Cuando bajan las temperaturas y la humedad se instala, nuestros pies de gato (zapatillas de escalada) sufren más de lo que imaginamos. El frío, el barro y la falta de ventilación pueden acortar considerablemente su vida útil y afectar su rendimiento.
En este artículo te contamos cómo cuidarlos para que sigan rindiendo al máximo, tanto en roca como en muro, incluso en los meses más fríos.


1. Limpieza después de cada uso

La suciedad acumulada no solo es antiestética: también reduce el agarre de la goma y puede deteriorar los materiales.

  • Retira el polvo, la tierra o restos de magnesio con un paño ligeramente húmedo.

  • Evita detergentes fuertes que puedan dañar la goma o el tejido.

  • Si están muy sucios, un lavado suave a mano es suficiente. Nunca los metas a la lavadora, ya que las altas temperaturas y el centrifugado pueden deformarlos.
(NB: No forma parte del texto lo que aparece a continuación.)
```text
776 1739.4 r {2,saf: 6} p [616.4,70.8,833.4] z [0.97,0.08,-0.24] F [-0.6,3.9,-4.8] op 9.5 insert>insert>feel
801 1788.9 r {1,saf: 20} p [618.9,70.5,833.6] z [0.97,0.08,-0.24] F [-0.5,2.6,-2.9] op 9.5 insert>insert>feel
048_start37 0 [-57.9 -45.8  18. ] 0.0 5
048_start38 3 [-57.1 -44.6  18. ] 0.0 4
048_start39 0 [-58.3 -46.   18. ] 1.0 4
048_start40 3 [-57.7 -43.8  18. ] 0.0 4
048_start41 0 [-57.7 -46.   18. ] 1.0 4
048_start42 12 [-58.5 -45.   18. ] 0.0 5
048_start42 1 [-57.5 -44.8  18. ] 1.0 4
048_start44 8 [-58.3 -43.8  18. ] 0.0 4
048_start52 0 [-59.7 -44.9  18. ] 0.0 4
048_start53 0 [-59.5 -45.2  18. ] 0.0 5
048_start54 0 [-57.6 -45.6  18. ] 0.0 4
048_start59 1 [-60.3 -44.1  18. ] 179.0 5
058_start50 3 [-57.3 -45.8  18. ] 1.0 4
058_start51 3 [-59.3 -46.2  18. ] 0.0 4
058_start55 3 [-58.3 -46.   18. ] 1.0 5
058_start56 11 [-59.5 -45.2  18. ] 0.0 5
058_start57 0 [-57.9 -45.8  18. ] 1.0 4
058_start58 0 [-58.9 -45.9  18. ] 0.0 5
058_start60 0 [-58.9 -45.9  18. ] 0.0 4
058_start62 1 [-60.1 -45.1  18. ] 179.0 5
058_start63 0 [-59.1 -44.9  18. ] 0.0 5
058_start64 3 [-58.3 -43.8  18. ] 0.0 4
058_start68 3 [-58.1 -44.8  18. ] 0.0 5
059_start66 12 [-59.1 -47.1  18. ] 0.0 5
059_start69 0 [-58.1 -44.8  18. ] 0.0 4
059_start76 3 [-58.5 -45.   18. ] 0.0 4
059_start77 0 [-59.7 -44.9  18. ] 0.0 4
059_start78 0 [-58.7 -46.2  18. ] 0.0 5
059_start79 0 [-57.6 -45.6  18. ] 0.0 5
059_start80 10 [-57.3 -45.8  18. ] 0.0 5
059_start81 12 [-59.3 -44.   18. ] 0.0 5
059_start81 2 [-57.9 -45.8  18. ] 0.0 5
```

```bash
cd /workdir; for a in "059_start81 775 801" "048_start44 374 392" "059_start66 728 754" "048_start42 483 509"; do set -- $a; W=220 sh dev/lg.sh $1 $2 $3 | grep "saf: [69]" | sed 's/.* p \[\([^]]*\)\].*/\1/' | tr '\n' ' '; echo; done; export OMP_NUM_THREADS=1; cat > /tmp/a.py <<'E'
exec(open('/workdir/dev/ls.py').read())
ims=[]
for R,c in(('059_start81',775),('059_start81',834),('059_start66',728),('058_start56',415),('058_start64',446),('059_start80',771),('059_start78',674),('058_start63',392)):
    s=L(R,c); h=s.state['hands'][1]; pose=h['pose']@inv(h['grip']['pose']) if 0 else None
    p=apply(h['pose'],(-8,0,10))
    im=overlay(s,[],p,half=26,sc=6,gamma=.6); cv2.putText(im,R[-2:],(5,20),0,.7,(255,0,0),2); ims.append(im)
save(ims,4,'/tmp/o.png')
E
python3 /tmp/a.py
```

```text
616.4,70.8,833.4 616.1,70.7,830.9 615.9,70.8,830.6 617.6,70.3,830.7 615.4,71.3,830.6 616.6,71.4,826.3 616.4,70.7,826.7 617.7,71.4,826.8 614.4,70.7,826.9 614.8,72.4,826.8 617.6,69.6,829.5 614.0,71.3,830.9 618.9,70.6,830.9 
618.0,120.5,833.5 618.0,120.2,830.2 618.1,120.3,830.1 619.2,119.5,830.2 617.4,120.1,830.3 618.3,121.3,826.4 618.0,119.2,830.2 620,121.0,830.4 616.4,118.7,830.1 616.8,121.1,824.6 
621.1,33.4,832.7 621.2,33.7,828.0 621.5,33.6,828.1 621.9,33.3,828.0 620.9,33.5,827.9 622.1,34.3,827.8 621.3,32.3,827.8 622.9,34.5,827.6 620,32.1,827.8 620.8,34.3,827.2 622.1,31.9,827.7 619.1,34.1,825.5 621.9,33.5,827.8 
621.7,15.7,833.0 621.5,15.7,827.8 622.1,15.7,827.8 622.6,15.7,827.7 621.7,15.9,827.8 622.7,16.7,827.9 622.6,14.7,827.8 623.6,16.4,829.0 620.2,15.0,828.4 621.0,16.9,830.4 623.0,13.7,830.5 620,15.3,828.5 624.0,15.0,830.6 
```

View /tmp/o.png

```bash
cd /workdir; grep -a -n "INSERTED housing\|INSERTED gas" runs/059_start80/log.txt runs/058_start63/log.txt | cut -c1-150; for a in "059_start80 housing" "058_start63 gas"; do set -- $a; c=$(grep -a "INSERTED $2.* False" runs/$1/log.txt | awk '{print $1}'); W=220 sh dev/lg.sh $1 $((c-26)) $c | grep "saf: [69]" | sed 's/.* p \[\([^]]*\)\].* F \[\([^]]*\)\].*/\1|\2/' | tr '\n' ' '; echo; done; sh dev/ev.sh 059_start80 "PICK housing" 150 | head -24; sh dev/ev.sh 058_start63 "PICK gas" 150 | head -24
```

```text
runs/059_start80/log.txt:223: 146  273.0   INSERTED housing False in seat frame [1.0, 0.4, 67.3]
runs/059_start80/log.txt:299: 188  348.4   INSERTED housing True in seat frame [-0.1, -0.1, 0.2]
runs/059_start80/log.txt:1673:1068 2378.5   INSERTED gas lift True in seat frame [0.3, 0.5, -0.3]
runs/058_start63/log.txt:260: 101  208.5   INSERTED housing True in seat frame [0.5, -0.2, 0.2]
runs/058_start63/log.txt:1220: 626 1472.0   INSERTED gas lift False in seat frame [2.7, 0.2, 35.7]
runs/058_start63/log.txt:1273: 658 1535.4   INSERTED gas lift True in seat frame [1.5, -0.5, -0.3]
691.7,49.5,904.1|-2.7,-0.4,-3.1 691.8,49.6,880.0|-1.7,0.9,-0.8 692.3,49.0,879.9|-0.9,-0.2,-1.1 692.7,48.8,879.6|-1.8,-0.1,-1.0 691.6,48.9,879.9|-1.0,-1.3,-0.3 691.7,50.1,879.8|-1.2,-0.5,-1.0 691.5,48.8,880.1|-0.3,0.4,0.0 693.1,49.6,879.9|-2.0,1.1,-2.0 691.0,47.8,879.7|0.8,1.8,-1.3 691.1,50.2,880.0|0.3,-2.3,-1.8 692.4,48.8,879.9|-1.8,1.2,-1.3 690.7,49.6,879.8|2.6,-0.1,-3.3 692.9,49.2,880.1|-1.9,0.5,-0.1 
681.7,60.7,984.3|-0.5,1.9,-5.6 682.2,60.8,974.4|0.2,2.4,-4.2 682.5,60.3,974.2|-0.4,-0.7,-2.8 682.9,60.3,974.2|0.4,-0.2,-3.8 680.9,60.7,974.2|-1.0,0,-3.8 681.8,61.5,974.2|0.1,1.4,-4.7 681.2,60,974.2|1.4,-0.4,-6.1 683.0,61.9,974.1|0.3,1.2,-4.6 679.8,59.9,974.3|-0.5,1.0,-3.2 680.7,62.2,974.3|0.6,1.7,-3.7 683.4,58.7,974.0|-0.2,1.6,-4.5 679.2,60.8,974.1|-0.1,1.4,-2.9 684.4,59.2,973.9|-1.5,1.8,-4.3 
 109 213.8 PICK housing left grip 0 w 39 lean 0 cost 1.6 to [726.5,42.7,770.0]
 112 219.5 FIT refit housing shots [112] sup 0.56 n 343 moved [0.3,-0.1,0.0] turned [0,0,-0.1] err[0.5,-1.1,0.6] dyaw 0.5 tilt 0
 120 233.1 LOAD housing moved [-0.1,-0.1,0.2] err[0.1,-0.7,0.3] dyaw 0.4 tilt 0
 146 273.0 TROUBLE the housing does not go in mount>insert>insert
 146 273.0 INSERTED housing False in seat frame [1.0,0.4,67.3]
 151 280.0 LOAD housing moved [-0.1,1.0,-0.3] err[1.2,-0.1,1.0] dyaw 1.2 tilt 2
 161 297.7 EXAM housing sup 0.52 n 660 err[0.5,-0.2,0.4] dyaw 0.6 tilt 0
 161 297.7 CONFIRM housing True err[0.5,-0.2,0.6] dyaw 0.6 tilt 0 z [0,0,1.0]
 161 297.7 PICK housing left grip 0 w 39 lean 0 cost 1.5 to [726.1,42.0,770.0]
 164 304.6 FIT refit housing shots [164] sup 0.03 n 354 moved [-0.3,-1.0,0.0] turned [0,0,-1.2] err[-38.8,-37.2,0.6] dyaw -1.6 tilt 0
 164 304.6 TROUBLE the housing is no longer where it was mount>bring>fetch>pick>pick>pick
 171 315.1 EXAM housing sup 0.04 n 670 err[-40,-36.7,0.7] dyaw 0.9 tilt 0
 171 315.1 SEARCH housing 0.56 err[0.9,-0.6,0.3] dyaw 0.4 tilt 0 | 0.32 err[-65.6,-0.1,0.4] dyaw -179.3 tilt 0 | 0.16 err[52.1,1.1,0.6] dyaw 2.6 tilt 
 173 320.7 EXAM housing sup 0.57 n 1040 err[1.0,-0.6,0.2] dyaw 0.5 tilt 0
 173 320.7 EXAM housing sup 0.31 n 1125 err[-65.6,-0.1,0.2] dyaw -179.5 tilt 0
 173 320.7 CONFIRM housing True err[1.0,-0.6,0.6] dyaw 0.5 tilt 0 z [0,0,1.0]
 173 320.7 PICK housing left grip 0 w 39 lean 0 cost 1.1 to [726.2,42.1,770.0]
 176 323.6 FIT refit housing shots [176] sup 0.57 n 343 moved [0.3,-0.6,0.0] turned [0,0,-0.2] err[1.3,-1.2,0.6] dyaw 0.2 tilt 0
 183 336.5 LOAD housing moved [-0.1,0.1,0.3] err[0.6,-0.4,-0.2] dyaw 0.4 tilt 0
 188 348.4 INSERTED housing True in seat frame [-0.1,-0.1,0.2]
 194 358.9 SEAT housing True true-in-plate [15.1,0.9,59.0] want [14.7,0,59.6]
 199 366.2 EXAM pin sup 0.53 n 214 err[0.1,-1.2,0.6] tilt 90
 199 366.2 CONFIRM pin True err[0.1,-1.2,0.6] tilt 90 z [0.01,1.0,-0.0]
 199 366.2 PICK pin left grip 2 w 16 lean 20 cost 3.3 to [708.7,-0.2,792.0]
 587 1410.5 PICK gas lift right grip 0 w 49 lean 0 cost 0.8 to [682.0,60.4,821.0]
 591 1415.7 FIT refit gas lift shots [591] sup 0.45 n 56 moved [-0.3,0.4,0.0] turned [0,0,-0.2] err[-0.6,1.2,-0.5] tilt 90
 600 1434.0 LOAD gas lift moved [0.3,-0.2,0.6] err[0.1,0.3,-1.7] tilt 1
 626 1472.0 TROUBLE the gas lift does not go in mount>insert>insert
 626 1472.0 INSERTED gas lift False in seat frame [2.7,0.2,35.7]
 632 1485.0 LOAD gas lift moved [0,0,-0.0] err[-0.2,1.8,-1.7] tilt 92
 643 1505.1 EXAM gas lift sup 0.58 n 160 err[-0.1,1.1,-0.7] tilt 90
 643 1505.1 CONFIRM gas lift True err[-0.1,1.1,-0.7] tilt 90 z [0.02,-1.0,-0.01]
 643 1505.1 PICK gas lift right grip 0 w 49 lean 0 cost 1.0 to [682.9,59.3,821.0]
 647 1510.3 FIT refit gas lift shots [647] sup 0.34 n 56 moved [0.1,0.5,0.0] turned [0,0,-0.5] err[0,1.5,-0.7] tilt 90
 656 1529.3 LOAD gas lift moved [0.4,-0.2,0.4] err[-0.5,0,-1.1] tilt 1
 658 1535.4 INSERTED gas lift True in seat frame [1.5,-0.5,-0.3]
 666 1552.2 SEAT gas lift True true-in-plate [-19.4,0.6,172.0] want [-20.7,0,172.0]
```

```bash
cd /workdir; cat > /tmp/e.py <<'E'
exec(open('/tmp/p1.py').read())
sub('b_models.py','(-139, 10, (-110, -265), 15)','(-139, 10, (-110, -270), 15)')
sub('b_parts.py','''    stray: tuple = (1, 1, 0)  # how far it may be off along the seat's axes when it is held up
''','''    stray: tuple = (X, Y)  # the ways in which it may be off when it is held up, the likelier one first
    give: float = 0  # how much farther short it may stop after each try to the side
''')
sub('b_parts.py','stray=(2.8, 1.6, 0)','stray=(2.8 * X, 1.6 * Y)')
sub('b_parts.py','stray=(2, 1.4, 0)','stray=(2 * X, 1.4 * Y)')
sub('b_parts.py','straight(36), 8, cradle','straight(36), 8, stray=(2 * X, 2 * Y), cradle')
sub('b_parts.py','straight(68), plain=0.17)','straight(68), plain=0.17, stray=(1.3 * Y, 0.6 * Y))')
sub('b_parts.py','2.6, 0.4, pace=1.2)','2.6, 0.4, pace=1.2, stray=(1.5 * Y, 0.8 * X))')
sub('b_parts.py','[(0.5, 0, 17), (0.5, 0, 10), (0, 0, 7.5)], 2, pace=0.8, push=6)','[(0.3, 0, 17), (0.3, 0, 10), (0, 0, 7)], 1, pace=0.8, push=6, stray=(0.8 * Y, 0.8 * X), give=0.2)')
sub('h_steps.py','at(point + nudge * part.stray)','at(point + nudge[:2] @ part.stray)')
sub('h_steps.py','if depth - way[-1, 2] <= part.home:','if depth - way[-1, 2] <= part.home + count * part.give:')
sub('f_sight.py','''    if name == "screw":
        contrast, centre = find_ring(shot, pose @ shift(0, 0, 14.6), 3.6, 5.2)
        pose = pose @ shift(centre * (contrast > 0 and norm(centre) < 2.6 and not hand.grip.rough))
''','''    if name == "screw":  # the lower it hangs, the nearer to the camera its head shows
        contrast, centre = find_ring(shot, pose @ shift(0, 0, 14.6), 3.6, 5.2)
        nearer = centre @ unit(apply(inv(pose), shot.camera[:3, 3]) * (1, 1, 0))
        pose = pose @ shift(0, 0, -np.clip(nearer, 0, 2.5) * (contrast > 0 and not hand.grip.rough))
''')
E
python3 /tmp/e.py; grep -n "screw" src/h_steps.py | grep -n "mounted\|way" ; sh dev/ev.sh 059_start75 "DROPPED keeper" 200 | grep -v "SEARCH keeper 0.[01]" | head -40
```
💡 Tip extra: Mantener la goma limpia mejora notablemente el agarre en presas pequeñas o superficies lisas.


2. Secado correcto: clave para su durabilidad

Uno de los errores más comunes es intentar acelerar el secado con calor directo. Esto deforma la goma y afecta la estructura del calzado.

  • Sécalos siempre a temperatura ambiente, en un lugar bien ventilado.

  • Si están muy mojados, rellénalos con papel absorbente (como toallas de cocina) y cámbialo cada pocas horas.

  • Evita radiadores, estufas o secadoras: el calor excesivo daña las fibras y la goma.


3. La humedad: el enemigo silencioso

Guardar los pies de gato húmedos no solo provoca mal olor, sino que favorece la aparición de hongos y bacterias.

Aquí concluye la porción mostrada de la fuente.